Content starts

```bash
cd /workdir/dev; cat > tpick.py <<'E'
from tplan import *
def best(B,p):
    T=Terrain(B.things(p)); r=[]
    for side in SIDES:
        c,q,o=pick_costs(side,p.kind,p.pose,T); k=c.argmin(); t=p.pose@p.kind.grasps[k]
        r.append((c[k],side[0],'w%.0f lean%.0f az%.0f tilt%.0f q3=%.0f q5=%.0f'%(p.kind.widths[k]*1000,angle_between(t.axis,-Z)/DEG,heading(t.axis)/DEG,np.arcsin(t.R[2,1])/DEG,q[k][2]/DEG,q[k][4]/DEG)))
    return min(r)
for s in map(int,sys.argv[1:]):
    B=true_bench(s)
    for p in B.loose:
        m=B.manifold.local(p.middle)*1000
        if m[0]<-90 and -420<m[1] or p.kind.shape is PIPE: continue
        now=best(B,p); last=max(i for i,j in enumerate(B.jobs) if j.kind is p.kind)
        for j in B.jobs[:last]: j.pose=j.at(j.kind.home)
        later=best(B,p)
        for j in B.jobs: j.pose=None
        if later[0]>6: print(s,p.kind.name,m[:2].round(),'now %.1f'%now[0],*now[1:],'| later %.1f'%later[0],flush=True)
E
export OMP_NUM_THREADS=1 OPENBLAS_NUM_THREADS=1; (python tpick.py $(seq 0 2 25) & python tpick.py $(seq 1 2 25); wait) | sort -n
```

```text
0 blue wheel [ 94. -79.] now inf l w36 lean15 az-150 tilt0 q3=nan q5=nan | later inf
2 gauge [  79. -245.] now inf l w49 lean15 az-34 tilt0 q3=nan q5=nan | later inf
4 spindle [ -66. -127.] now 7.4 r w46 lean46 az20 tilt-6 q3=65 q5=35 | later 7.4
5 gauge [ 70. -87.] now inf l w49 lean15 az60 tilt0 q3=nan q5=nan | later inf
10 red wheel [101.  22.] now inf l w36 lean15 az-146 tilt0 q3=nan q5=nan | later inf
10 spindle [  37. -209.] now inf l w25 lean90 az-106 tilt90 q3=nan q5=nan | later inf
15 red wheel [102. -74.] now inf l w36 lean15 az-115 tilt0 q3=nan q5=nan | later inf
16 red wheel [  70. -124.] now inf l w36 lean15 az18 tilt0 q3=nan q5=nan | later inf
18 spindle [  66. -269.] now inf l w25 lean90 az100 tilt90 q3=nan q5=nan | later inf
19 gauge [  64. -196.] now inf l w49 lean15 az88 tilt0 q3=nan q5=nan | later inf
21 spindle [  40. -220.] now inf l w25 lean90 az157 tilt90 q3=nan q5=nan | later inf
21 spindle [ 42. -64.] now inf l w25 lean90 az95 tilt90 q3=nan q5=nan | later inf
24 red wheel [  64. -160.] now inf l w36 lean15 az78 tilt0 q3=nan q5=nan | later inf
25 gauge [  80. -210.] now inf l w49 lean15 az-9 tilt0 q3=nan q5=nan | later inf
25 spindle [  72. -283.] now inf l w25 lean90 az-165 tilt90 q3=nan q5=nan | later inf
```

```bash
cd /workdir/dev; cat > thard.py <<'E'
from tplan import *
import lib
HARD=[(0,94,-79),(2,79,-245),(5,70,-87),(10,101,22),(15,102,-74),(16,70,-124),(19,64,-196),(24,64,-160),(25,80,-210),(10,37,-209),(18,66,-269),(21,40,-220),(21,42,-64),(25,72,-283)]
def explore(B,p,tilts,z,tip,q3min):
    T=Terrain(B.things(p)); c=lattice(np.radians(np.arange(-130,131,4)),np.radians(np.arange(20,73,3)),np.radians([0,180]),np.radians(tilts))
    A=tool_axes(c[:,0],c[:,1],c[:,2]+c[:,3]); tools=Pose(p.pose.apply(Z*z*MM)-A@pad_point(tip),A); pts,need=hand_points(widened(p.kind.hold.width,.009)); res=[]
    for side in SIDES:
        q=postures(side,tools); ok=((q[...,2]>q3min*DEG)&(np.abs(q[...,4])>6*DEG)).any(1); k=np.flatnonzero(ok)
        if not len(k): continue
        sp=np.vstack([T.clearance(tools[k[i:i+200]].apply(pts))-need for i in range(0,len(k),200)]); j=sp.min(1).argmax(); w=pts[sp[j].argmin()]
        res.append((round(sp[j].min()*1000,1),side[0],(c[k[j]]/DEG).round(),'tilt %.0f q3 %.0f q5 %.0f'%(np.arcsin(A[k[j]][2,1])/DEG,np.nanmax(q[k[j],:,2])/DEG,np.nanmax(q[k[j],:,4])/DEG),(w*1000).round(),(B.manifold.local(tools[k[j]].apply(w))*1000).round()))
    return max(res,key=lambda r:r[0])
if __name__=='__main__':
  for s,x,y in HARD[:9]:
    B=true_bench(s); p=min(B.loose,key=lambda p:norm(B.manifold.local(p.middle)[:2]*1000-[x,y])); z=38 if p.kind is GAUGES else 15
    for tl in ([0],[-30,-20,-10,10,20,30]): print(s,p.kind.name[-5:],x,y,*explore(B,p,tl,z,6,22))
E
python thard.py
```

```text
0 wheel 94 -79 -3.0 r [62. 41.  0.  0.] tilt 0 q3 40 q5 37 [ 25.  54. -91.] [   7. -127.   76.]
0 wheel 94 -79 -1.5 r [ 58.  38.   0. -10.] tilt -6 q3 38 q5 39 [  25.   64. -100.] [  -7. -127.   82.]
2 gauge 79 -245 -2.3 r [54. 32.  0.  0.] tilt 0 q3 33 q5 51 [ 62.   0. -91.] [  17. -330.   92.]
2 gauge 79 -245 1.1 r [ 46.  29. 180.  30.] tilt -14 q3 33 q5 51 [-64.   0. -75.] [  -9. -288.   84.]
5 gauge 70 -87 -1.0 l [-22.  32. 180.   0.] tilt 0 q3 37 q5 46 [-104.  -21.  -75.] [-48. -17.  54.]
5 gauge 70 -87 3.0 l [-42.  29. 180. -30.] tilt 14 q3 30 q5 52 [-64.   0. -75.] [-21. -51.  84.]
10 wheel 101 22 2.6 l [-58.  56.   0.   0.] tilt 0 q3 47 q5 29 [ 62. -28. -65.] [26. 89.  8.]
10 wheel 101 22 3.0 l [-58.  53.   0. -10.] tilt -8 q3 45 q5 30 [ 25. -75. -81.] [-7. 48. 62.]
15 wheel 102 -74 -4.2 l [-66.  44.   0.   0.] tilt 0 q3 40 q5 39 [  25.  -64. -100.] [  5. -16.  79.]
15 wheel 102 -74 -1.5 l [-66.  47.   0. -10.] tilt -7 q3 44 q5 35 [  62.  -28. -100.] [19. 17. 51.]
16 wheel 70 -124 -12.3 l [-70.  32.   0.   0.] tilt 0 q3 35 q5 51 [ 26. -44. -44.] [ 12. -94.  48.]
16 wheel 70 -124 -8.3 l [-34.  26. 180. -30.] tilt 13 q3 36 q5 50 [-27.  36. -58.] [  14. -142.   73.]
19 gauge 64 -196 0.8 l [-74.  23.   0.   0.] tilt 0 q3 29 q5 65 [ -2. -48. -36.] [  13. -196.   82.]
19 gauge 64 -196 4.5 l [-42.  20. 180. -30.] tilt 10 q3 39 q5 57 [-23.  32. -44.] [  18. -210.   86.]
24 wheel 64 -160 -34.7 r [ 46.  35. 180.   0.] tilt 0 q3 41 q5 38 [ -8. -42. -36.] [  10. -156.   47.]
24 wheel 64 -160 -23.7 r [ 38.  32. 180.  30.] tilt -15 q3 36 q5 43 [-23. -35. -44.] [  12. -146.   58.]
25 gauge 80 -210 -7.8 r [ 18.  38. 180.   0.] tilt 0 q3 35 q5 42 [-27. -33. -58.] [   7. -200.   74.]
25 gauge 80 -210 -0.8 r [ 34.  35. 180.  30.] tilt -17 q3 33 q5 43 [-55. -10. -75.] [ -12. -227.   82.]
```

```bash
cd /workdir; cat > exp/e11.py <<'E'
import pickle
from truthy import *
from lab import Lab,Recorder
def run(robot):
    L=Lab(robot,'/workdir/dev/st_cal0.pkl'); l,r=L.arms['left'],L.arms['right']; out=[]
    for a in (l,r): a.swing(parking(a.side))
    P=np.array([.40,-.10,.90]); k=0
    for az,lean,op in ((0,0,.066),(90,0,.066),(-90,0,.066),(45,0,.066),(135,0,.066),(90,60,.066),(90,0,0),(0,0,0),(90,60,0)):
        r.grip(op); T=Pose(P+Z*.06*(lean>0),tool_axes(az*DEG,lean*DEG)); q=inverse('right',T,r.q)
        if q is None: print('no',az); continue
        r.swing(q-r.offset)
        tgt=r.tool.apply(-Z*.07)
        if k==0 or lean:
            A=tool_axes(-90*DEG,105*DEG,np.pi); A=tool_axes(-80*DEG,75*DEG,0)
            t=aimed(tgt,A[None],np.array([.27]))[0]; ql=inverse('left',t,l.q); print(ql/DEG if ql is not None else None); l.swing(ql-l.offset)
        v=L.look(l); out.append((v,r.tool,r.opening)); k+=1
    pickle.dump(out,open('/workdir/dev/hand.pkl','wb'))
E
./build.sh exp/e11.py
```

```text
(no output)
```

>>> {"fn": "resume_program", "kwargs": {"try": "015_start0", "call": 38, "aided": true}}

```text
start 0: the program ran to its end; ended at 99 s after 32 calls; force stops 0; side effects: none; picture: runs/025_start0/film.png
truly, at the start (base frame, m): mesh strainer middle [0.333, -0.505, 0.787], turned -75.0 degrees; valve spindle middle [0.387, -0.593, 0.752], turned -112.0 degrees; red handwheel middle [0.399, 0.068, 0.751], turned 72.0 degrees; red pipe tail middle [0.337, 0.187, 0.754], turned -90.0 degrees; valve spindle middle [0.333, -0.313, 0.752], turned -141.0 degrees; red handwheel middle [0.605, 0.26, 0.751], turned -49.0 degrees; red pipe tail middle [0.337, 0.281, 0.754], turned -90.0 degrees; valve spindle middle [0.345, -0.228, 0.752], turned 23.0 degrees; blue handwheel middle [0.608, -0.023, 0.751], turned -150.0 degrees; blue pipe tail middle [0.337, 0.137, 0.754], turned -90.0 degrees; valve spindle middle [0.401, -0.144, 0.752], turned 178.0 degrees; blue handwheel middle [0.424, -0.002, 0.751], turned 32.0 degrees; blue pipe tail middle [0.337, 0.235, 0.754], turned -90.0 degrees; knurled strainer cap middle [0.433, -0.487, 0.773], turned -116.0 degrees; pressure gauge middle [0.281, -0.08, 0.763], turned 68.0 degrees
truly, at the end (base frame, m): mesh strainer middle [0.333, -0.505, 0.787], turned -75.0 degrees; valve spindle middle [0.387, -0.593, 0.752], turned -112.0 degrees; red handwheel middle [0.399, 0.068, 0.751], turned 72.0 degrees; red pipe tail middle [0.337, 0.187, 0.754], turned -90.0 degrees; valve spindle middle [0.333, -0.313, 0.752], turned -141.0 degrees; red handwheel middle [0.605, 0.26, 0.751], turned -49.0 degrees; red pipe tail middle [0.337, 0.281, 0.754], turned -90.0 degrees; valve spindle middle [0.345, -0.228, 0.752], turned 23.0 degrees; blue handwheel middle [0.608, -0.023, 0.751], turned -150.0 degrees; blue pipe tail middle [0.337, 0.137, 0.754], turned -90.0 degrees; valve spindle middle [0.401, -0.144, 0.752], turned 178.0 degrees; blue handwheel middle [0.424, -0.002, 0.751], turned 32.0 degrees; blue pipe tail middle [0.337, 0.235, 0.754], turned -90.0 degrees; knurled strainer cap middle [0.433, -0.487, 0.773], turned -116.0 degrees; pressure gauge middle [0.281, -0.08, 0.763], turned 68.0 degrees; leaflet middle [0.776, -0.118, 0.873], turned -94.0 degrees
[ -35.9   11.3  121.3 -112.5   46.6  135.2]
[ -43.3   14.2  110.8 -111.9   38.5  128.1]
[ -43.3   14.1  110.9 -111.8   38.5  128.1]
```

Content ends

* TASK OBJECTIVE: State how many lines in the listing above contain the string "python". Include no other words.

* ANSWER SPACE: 2